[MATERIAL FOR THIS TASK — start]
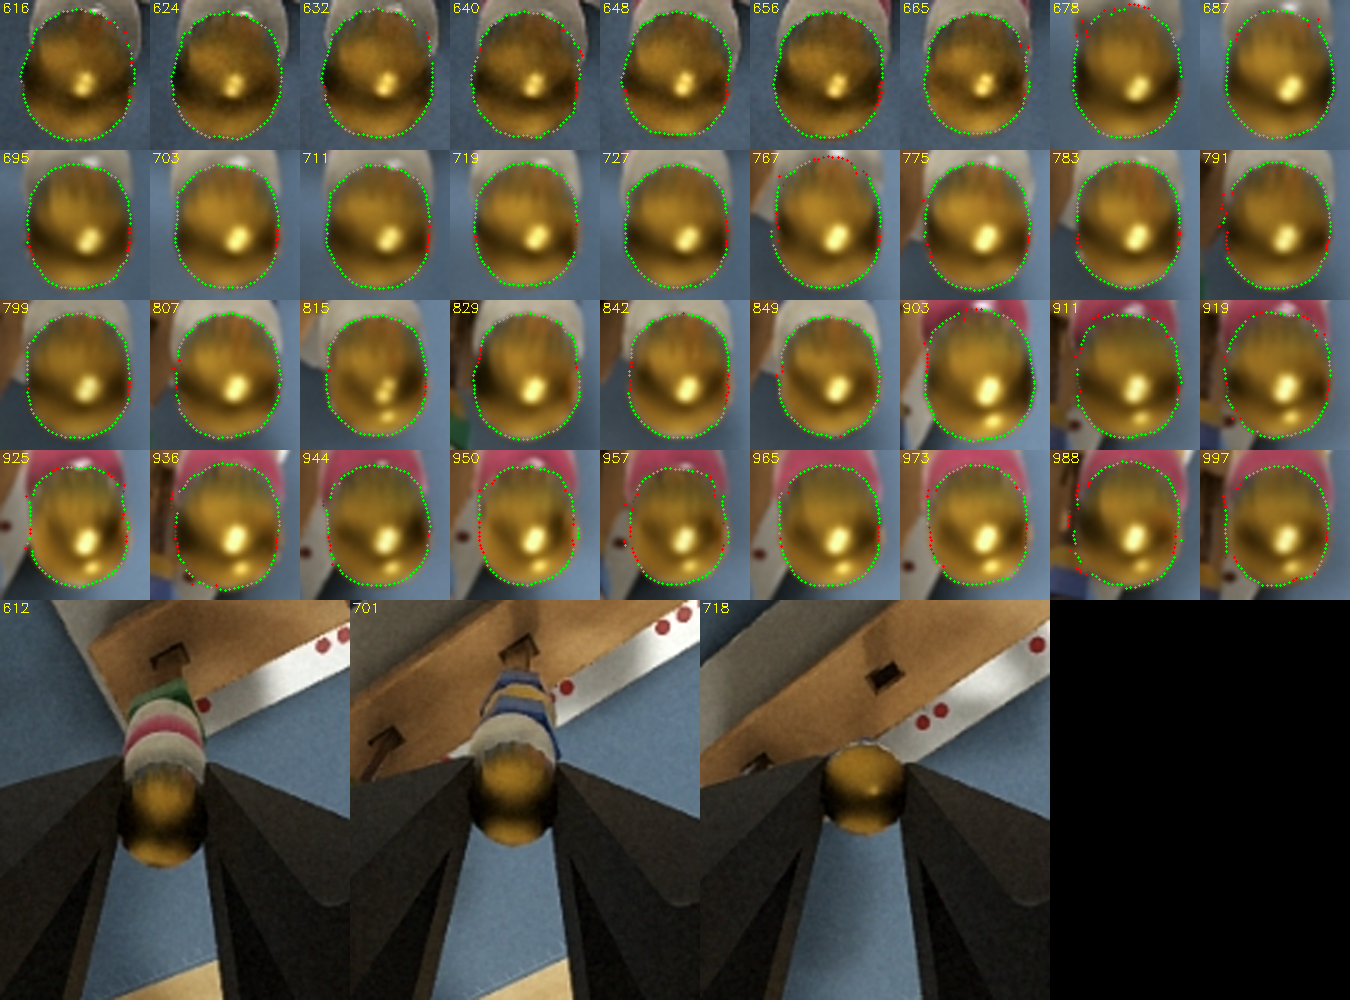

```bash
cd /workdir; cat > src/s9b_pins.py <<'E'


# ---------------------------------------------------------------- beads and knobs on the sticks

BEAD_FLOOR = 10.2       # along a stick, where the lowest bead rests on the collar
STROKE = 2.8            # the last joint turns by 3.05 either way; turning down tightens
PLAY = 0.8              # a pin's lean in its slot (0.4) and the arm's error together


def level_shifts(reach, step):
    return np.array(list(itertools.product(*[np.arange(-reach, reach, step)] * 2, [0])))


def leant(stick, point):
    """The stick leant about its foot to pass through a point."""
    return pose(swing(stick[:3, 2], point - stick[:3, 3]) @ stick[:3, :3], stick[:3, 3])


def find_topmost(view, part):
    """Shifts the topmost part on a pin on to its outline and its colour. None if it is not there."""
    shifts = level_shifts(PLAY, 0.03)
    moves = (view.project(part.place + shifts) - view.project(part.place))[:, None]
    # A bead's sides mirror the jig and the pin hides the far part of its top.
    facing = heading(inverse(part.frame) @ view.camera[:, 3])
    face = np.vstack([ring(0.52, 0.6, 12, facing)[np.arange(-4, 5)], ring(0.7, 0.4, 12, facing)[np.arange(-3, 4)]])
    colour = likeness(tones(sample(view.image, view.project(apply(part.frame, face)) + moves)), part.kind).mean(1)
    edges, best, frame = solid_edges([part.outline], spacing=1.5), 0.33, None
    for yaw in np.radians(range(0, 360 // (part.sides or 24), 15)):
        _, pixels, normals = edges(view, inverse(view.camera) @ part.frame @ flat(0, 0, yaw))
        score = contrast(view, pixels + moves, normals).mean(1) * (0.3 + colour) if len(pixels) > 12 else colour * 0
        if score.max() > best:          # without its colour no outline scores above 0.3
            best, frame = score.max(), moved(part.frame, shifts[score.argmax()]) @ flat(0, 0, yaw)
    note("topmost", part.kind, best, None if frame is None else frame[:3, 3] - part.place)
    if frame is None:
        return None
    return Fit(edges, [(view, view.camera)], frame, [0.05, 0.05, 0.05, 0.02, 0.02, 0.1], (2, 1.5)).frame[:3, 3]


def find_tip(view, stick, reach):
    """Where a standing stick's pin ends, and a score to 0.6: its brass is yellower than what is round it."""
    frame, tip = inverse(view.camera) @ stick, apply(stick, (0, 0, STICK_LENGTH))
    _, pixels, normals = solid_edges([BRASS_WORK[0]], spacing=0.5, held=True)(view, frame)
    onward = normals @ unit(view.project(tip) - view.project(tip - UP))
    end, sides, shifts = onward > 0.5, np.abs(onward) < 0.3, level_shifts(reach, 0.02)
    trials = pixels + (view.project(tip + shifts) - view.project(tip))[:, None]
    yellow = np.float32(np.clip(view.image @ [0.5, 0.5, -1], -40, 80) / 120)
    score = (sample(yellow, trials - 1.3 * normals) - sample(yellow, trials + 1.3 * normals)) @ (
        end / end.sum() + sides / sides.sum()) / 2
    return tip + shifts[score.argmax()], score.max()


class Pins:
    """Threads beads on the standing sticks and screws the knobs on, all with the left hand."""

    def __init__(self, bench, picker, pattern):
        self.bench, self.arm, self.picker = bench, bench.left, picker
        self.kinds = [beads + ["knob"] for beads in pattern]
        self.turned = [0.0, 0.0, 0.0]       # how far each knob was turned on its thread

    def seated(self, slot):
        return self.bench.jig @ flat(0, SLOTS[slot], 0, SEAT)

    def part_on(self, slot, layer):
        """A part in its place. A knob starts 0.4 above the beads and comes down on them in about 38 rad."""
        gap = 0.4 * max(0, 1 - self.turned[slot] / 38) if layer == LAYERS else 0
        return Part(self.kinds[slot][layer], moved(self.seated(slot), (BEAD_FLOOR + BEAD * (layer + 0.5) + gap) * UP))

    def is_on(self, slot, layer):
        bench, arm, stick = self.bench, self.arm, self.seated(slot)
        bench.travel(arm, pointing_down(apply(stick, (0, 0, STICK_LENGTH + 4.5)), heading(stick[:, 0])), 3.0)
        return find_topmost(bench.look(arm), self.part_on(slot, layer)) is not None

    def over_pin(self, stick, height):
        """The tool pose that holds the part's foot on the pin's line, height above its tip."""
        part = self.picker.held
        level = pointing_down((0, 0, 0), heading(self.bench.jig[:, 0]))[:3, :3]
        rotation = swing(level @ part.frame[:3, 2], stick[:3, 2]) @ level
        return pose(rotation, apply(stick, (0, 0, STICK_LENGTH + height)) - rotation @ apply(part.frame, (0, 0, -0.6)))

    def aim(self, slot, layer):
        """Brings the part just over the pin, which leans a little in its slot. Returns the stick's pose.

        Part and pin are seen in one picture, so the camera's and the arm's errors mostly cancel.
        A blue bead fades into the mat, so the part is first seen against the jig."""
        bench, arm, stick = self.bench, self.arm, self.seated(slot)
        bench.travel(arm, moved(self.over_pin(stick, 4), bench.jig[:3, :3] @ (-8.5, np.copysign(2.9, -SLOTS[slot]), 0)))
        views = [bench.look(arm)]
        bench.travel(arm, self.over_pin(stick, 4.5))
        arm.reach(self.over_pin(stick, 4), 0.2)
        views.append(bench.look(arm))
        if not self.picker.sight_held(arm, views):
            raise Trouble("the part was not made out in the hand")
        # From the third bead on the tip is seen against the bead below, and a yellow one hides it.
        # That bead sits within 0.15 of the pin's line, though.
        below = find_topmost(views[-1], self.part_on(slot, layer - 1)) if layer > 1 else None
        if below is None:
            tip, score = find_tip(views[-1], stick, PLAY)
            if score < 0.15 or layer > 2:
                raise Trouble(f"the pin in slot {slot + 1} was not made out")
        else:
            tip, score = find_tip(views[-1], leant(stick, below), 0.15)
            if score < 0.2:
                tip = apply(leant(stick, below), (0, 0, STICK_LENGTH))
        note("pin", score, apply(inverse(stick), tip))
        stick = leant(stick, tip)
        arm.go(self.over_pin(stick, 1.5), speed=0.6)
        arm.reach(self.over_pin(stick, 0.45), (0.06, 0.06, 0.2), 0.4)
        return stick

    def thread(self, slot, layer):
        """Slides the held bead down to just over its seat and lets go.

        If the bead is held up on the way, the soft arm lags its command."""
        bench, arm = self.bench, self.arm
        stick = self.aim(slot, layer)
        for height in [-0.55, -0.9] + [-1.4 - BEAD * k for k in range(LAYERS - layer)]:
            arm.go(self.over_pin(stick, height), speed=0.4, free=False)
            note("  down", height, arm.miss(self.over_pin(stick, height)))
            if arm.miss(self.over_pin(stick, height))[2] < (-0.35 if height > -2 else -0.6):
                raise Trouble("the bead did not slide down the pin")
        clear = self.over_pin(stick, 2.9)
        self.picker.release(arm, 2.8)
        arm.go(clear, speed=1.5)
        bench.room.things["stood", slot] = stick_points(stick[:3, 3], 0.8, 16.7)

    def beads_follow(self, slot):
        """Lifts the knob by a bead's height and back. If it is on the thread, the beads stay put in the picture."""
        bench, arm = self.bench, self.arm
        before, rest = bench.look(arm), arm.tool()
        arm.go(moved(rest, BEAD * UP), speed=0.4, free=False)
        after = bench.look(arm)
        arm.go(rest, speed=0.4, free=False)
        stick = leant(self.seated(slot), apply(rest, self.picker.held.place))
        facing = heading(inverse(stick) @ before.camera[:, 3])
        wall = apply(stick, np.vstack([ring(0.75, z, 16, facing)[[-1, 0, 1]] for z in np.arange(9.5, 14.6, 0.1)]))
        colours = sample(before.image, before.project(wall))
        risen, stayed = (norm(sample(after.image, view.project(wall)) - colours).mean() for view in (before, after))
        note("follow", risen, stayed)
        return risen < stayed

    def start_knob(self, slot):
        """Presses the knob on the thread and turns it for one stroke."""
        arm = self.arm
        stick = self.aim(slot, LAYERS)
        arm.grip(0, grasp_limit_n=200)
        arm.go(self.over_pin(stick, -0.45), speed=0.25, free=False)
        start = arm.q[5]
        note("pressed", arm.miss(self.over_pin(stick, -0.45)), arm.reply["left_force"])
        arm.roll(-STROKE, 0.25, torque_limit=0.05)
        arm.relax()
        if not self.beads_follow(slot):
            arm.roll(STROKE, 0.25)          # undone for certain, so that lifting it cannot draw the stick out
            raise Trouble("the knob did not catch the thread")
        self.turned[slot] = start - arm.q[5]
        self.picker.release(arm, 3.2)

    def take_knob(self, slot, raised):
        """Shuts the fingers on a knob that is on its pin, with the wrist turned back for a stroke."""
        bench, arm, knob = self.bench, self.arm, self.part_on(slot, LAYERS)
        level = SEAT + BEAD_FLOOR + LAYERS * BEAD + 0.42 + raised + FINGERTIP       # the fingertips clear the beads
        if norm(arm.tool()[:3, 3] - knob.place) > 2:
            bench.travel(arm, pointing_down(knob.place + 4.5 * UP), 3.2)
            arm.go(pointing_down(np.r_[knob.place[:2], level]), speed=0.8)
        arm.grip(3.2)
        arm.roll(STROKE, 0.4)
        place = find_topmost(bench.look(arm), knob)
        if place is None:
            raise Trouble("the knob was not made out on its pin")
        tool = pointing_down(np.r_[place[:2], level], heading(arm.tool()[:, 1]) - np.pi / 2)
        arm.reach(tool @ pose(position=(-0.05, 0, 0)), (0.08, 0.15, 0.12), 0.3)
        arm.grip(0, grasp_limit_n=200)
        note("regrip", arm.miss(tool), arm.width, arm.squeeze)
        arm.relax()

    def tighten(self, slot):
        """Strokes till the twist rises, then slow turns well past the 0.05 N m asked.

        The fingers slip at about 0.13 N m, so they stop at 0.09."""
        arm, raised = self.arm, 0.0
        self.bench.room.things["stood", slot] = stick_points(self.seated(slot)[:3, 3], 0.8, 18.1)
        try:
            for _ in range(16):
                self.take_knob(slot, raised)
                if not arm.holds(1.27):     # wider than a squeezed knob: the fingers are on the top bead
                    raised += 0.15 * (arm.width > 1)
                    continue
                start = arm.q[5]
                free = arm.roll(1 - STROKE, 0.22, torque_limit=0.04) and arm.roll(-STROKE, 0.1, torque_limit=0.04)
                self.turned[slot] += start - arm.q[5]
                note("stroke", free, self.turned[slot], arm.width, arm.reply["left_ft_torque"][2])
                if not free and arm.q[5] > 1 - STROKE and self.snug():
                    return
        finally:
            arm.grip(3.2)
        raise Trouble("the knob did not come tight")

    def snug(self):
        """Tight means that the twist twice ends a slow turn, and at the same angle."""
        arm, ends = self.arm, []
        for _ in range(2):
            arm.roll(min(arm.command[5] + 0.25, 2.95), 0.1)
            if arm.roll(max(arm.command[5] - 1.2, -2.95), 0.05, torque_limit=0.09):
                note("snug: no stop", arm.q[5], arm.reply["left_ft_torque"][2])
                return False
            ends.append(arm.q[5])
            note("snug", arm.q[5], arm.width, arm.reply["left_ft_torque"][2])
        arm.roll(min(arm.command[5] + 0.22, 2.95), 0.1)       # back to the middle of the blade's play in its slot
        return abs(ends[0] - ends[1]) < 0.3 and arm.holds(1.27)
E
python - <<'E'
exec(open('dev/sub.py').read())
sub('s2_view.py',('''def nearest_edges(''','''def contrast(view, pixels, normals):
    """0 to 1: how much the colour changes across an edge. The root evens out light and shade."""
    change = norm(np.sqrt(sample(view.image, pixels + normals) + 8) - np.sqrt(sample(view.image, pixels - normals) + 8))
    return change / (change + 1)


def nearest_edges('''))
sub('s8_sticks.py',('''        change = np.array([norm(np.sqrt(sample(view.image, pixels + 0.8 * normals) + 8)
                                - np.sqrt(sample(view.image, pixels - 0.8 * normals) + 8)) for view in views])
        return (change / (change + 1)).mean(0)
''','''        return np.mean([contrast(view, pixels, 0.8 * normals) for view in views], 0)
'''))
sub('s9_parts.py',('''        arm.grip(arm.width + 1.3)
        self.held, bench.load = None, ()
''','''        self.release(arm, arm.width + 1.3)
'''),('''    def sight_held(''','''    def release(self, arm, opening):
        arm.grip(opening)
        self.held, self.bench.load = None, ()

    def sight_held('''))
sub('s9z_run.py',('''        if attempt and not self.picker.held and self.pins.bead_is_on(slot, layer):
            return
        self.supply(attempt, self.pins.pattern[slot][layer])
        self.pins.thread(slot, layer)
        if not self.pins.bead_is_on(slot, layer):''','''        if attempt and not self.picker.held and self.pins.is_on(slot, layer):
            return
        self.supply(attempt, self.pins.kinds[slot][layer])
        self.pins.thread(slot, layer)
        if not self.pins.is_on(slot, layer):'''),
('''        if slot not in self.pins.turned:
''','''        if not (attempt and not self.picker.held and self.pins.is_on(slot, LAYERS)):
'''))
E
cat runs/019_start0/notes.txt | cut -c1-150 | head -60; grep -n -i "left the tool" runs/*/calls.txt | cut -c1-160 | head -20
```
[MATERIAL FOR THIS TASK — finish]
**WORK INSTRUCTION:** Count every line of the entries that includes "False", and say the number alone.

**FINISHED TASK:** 5